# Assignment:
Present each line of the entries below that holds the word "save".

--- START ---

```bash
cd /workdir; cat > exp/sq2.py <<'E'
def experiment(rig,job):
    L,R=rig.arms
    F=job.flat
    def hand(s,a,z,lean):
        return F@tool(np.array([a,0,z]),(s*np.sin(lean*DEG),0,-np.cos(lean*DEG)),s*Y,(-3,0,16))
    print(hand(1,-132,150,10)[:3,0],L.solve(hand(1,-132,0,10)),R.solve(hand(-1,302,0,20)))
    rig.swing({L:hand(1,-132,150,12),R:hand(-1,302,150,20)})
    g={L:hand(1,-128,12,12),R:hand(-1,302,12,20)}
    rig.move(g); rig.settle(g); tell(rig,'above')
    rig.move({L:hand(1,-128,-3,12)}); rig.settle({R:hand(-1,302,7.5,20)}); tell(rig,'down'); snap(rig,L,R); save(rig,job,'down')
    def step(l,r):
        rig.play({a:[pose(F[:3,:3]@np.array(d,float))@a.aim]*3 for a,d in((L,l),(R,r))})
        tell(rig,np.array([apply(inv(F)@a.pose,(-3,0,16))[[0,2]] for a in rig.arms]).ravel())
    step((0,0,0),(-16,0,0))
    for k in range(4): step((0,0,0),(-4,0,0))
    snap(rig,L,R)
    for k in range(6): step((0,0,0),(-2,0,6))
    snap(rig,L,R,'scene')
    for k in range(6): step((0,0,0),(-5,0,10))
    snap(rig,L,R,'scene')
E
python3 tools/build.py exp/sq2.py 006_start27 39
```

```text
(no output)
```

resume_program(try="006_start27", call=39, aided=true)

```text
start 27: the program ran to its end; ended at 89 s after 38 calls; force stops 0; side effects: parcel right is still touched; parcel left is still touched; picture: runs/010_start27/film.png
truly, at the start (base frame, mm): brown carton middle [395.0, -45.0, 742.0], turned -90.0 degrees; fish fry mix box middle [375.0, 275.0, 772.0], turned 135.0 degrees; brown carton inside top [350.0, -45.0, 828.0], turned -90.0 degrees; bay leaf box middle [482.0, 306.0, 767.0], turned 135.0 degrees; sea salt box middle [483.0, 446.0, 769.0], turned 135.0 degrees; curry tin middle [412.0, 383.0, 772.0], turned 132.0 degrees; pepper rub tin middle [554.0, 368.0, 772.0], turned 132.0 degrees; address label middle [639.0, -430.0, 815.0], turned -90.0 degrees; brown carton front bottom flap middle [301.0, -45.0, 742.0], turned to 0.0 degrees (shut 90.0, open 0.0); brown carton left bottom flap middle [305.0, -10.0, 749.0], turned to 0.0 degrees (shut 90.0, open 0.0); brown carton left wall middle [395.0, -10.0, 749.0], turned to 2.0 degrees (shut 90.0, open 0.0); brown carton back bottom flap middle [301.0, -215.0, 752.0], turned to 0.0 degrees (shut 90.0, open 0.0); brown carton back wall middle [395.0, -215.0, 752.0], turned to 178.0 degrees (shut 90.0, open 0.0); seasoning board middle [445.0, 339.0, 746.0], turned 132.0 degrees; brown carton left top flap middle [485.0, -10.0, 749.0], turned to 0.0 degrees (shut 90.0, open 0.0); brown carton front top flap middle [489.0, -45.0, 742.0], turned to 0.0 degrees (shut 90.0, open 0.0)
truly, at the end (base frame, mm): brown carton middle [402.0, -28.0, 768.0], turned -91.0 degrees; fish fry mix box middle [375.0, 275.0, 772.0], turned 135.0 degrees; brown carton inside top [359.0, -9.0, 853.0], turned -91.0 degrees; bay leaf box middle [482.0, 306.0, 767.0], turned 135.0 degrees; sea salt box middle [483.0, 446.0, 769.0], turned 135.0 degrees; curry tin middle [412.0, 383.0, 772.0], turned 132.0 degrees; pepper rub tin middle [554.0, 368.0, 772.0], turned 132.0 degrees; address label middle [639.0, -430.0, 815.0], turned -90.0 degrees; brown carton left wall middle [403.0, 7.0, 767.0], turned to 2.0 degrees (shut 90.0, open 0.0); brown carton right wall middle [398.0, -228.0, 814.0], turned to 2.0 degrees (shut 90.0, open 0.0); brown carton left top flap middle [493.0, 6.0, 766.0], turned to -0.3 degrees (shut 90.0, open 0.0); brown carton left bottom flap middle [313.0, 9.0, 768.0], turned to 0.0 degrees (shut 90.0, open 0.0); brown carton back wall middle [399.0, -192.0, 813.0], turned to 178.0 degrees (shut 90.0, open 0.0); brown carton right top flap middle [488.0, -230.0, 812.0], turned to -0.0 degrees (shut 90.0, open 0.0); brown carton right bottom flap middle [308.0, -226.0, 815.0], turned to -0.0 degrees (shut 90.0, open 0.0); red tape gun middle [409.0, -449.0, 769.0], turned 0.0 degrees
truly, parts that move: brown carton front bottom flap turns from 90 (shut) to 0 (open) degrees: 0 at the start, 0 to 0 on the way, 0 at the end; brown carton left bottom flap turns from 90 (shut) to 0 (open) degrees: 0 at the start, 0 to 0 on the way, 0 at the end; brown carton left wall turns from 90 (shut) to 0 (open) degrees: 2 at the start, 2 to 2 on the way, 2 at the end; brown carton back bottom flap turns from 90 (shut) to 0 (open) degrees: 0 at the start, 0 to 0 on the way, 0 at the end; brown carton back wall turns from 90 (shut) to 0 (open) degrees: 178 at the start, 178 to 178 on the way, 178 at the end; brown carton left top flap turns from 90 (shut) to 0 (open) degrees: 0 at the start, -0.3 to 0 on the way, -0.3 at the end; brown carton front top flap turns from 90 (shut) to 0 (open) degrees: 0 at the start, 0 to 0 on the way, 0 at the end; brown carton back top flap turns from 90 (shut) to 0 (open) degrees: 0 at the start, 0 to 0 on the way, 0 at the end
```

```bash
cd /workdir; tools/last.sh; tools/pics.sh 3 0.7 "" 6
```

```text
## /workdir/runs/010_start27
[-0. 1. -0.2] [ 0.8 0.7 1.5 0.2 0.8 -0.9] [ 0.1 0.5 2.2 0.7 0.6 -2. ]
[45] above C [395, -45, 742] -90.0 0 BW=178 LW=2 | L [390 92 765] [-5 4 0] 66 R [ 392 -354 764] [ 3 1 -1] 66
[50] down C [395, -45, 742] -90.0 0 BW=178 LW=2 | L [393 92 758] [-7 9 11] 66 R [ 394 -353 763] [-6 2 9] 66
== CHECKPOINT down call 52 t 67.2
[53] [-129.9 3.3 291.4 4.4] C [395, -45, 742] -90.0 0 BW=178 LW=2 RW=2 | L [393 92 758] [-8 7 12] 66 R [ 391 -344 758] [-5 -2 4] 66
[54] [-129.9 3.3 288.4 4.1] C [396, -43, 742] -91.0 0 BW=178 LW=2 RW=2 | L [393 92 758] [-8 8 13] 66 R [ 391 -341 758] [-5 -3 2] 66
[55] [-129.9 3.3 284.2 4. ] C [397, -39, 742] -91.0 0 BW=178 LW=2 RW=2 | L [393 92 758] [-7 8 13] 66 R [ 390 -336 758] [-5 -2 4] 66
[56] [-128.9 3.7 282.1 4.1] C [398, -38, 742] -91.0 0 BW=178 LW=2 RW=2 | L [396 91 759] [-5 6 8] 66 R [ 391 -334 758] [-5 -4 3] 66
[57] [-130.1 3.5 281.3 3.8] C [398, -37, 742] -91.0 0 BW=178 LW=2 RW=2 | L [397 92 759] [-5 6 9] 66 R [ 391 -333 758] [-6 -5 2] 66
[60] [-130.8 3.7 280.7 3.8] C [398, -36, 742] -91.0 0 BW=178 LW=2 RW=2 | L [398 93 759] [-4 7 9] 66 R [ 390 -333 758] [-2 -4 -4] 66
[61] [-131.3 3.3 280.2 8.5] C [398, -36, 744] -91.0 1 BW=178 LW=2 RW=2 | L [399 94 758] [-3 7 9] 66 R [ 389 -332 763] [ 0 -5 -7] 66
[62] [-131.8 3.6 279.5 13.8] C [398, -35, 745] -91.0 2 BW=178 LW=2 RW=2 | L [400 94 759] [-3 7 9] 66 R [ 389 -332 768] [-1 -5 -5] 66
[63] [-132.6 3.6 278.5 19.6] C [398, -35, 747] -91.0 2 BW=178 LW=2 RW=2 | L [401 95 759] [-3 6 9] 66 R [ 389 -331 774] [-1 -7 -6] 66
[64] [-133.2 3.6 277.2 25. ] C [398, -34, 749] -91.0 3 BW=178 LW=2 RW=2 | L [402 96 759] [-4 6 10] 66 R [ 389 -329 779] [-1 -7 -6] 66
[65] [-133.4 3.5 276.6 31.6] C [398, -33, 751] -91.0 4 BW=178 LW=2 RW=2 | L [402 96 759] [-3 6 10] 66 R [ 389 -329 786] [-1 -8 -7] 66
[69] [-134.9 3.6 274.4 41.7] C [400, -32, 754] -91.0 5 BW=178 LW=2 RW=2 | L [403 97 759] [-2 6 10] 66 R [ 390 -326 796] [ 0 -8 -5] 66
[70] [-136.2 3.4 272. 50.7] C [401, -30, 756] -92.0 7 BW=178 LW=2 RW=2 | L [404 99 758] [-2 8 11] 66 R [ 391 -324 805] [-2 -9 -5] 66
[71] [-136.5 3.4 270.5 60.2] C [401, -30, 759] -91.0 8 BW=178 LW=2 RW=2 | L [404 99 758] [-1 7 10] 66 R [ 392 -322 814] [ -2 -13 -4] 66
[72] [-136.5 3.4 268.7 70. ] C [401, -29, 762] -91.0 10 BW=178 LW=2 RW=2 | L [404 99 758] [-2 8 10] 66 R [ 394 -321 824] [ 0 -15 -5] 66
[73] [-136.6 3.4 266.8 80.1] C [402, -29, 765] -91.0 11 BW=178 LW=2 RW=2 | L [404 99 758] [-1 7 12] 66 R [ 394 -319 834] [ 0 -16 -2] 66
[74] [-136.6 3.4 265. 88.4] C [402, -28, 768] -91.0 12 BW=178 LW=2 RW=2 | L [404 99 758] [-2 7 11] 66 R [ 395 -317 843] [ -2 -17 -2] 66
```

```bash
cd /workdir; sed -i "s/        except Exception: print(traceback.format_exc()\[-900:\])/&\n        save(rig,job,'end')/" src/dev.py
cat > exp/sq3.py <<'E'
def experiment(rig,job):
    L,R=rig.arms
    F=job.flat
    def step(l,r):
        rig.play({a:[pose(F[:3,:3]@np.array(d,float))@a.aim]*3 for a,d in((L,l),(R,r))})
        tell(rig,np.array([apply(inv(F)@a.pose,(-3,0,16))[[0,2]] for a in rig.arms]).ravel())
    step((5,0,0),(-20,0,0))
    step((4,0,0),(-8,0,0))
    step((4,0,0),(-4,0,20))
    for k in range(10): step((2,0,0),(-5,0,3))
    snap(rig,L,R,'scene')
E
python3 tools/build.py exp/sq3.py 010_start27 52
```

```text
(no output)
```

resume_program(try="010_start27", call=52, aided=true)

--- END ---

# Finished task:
    rig.move({L:hand(1,-128,-3,12)}); rig.settle({R:hand(-1,302,7.5,20)}); tell(rig,'down'); snap(rig,L,R); save(rig,job,'down')
cd /workdir; sed -i "s/        except Exception: print(traceback.format_exc()\[-900:\])/&\n        save(rig,job,'end')/" src/dev.py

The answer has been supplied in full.